23 Jul, 2009, JohnnyStarr wrote in the 1st comment:
Votes: 0
Ok, so i've been cleaning up quickmud to compile in G++ and so far so good.
It seemed that it was mainly null pointer casting and was pretty straight forward, until now.

I have gotten all the files to compile, but it seems that when it comes time to link, i'm getting
some weird errors, that SEEM to be a linking issue:

undefined reference to ulink(char const*)
undefined reference to system(char*)

I will point out that the two functions above are referenced. I used some help from the Rom2.4 G++ clean
in the repository. and still, cant make it work.

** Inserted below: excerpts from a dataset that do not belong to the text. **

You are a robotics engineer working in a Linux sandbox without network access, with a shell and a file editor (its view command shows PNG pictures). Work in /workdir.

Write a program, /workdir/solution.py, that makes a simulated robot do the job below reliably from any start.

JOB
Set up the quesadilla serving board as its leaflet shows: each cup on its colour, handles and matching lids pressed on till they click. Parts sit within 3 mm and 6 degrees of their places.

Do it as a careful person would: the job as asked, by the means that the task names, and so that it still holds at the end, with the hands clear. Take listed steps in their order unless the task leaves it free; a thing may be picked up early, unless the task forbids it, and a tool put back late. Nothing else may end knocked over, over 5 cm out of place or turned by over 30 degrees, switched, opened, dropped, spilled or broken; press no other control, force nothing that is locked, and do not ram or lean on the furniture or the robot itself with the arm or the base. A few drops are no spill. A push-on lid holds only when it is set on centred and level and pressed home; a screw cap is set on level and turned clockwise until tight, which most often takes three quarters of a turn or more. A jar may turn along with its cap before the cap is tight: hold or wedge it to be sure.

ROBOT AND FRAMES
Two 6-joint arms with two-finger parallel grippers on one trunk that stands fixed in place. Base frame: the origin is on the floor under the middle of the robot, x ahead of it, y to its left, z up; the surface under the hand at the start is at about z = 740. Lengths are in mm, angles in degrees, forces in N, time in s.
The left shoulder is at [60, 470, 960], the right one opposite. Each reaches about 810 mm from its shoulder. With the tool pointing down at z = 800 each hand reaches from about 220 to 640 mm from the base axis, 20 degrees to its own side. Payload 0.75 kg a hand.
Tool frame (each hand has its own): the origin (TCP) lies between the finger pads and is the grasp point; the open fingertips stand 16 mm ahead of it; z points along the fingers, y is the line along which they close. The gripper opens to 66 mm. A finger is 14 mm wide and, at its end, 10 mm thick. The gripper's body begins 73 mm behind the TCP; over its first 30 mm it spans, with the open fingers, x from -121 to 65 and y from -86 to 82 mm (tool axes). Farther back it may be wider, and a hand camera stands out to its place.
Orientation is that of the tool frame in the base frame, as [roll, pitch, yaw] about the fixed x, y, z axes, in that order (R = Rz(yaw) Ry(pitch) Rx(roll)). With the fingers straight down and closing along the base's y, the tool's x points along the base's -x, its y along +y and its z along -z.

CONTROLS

theres also a few issues with nanny.c which seem to be descriptor states: _echo_off_str ETC

i would paste it all but i wanted to show the issues first and see if anyone knows a good reason for this
23 Jul, 2009, bbailey wrote in the 2nd comment:
Votes: 0
staryavsky said:
I have gotten all the files to compile, but it seems that when it comes time to link, i'm getting
some weird errors, that SEEM to be a linking issue:

undefined reference to ulink(char const*)
undefined reference to system(char*)


This sounds like you have hand-written prototypes for the above two functions somewhere in the code. Remove these and use the ones provided by the appropriate system header files. On most systems that'll be <stdlib.h> for system() and <unistd.h> for what I suspect is really unlink() (no idea what ulink is).
23 Jul, 2009, David Haley wrote in the 3rd comment:
Votes: 0
Yes; if you have bad prototypes, it will try to find exactly those prototypes in the system libraries, so if you have, e.g., a char* where the library uses a const char*, it will fail to find the library function at link time. What bbailey suggested is definitely what you should try first. In general, don't write your own prototypes for system functions; use the headers.
23 Jul, 2009, Guest wrote in the 4th comment:
Votes: 0
David Haley said:
In general, don't write your own prototypes for system functions; use the headers.


Tell that to the guys that did this 12 years ago :)
23 Jul, 2009, JohnnyStarr wrote in the 5th comment:
Votes: 0
Ok, cool. What about nanny.c? Is it the same issue as far as prototypes? It seems like the socket symbols aren't defined anywhere in the code.